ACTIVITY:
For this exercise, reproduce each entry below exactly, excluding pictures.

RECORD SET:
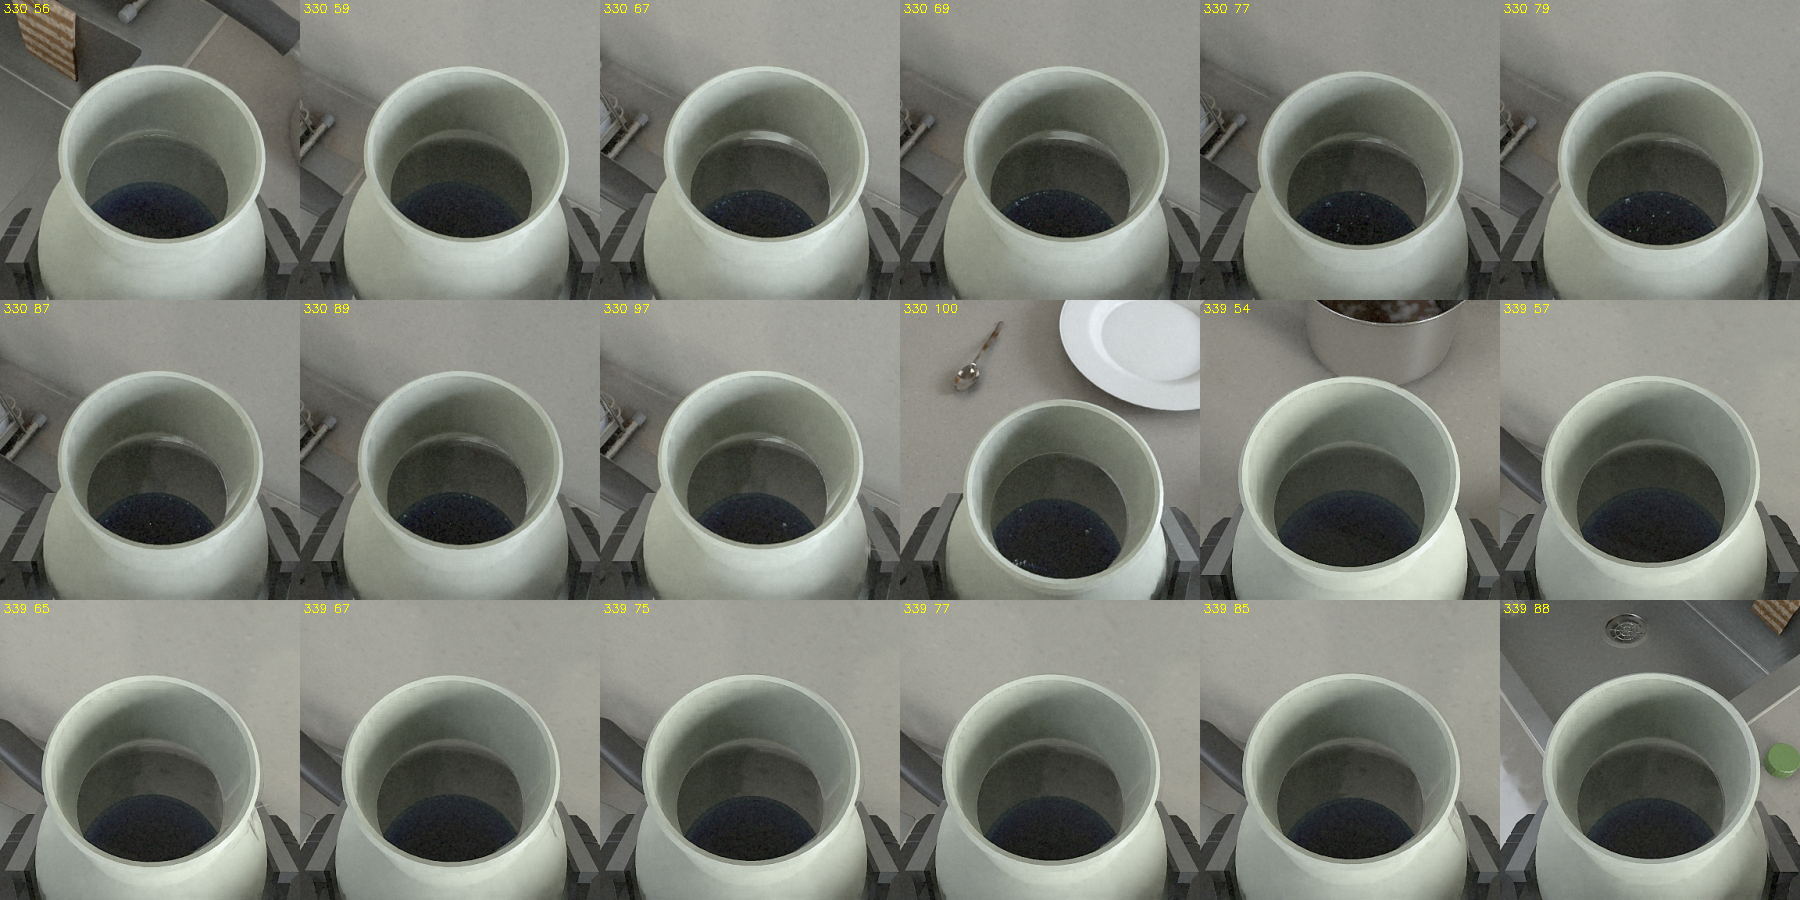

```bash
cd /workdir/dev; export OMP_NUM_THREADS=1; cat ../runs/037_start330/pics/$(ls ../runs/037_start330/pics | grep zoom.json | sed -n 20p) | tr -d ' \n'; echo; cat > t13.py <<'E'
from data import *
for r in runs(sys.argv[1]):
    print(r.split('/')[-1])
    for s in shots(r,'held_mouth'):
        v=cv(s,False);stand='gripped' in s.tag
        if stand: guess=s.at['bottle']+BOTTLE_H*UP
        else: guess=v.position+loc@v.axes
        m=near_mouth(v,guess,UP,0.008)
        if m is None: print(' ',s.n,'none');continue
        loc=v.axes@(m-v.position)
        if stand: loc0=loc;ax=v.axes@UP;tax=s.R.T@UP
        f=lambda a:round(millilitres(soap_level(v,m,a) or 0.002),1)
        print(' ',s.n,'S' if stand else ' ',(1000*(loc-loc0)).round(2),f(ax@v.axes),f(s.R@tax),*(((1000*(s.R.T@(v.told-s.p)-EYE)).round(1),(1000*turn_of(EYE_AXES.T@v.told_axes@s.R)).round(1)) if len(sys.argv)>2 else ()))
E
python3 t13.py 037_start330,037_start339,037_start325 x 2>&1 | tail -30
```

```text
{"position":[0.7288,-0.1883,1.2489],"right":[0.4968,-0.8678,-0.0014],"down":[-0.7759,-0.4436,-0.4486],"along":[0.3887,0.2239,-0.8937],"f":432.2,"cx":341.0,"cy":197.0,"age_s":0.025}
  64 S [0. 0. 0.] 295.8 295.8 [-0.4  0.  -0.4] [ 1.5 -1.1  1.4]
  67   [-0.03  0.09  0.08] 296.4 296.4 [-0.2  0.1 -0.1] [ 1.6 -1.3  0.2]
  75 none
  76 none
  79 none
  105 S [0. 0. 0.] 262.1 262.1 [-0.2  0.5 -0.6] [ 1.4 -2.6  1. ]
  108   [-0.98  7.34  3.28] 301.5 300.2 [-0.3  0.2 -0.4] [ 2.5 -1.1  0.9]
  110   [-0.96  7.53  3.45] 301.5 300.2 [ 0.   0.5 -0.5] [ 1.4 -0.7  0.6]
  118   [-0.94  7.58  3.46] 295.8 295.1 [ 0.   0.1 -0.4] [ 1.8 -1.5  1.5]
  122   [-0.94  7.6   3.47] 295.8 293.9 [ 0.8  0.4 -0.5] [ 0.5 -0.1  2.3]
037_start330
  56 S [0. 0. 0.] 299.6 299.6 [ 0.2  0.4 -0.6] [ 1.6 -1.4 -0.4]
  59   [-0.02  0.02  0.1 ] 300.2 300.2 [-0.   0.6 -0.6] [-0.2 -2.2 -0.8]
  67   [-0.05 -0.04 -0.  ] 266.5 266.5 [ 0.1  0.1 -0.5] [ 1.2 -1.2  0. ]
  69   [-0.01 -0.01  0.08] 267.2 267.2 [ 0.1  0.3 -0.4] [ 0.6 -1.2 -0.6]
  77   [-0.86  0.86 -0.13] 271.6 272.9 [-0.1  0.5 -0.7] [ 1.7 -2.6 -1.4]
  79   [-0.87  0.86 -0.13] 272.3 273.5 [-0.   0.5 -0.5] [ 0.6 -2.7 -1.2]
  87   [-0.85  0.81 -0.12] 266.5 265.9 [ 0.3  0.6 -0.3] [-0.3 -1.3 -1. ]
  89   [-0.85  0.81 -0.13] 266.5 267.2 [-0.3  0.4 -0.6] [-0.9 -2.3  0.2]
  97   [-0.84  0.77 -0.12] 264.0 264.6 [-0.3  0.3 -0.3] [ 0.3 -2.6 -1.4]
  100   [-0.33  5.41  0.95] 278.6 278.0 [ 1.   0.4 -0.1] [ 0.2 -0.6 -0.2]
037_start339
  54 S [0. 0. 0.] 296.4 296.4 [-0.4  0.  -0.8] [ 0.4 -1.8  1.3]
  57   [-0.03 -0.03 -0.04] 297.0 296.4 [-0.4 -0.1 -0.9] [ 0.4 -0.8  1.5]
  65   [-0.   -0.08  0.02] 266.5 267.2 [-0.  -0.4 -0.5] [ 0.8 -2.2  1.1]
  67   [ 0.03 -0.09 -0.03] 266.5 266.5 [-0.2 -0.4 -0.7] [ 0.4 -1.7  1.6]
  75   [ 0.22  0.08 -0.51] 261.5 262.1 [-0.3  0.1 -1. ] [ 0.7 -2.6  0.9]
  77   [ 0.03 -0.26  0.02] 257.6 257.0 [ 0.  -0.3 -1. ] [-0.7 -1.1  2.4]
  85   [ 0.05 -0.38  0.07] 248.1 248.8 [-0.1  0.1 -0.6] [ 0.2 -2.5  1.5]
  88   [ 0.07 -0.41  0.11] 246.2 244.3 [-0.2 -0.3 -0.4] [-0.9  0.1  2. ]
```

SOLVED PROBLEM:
```bash
cd /workdir/dev; export OMP_NUM_THREADS=1; cat ../runs/037_start330/pics/$(ls ../runs/037_start330/pics | grep zoom.json | sed -n 20p) | tr -d ' \n'; echo; cat > t13.py <<'E'
from data import *
for r in runs(sys.argv[1]):
    print(r.split('/')[-1])
    for s in shots(r,'held_mouth'):
        v=cv(s,False);stand='gripped' in s.tag
        if stand: guess=s.at['bottle']+BOTTLE_H*UP
        else: guess=v.position+loc@v.axes
        m=near_mouth(v,guess,UP,0.008)
        if m is None: print(' ',s.n,'none');continue
        loc=v.axes@(m-v.position)
        if stand: loc0=loc;ax=v.axes@UP;tax=s.R.T@UP
        f=lambda a:round(millilitres(soap_level(v,m,a) or 0.002),1)
        print(' ',s.n,'S' if stand else ' ',(1000*(loc-loc0)).round(2),f(ax@v.axes),f(s.R@tax),*(((1000*(s.R.T@(v.told-s.p)-EYE)).round(1),(1000*turn_of(EYE_AXES.T@v.told_axes@s.R)).round(1)) if len(sys.argv)>2 else ()))
E
python3 t13.py 037_start330,037_start339,037_start325 x 2>&1 | tail -30
```

```text
{"position":[0.7288,-0.1883,1.2489],"right":[0.4968,-0.8678,-0.0014],"down":[-0.7759,-0.4436,-0.4486],"along":[0.3887,0.2239,-0.8937],"f":432.2,"cx":341.0,"cy":197.0,"age_s":0.025}
  64 S [0. 0. 0.] 295.8 295.8 [-0.4  0.  -0.4] [ 1.5 -1.1  1.4]
  67   [-0.03  0.09  0.08] 296.4 296.4 [-0.2  0.1 -0.1] [ 1.6 -1.3  0.2]
  75 none
  76 none
  79 none
  105 S [0. 0. 0.] 262.1 262.1 [-0.2  0.5 -0.6] [ 1.4 -2.6  1. ]
  108   [-0.98  7.34  3.28] 301.5 300.2 [-0.3  0.2 -0.4] [ 2.5 -1.1  0.9]
  110   [-0.96  7.53  3.45] 301.5 300.2 [ 0.   0.5 -0.5] [ 1.4 -0.7  0.6]
  118   [-0.94  7.58  3.46] 295.8 295.1 [ 0.   0.1 -0.4] [ 1.8 -1.5  1.5]
  122   [-0.94  7.6   3.47] 295.8 293.9 [ 0.8  0.4 -0.5] [ 0.5 -0.1  2.3]
037_start330
  56 S [0. 0. 0.] 299.6 299.6 [ 0.2  0.4 -0.6] [ 1.6 -1.4 -0.4]
  59   [-0.02  0.02  0.1 ] 300.2 300.2 [-0.   0.6 -0.6] [-0.2 -2.2 -0.8]
  67   [-0.05 -0.04 -0.  ] 266.5 266.5 [ 0.1  0.1 -0.5] [ 1.2 -1.2  0. ]
  69   [-0.01 -0.01  0.08] 267.2 267.2 [ 0.1  0.3 -0.4] [ 0.6 -1.2 -0.6]
  77   [-0.86  0.86 -0.13] 271.6 272.9 [-0.1  0.5 -0.7] [ 1.7 -2.6 -1.4]
  79   [-0.87  0.86 -0.13] 272.3 273.5 [-0.   0.5 -0.5] [ 0.6 -2.7 -1.2]
  87   [-0.85  0.81 -0.12] 266.5 265.9 [ 0.3  0.6 -0.3] [-0.3 -1.3 -1. ]
  89   [-0.85  0.81 -0.13] 266.5 267.2 [-0.3  0.4 -0.6] [-0.9 -2.3  0.2]
  97   [-0.84  0.77 -0.12] 264.0 264.6 [-0.3  0.3 -0.3] [ 0.3 -2.6 -1.4]
  100   [-0.33  5.41  0.95] 278.6 278.0 [ 1.   0.4 -0.1] [ 0.2 -0.6 -0.2]
037_start339
  54 S [0. 0. 0.] 296.4 296.4 [-0.4  0.  -0.8] [ 0.4 -1.8  1.3]
  57   [-0.03 -0.03 -0.04] 297.0 296.4 [-0.4 -0.1 -0.9] [ 0.4 -0.8  1.5]
  65   [-0.   -0.08  0.02] 266.5 267.2 [-0.  -0.4 -0.5] [ 0.8 -2.2  1.1]
  67   [ 0.03 -0.09 -0.03] 266.5 266.5 [-0.2 -0.4 -0.7] [ 0.4 -1.7  1.6]
  75   [ 0.22  0.08 -0.51] 261.5 262.1 [-0.3  0.1 -1. ] [ 0.7 -2.6  0.9]
  77   [ 0.03 -0.26  0.02] 257.6 257.0 [ 0.  -0.3 -1. ] [-0.7 -1.1  2.4]
  85   [ 0.05 -0.38  0.07] 248.1 248.8 [-0.1  0.1 -0.6] [ 0.2 -2.5  1.5]
  88   [ 0.07 -0.41  0.11] 246.2 244.3 [-0.2 -0.3 -0.4] [-0.9  0.1  2. ]
```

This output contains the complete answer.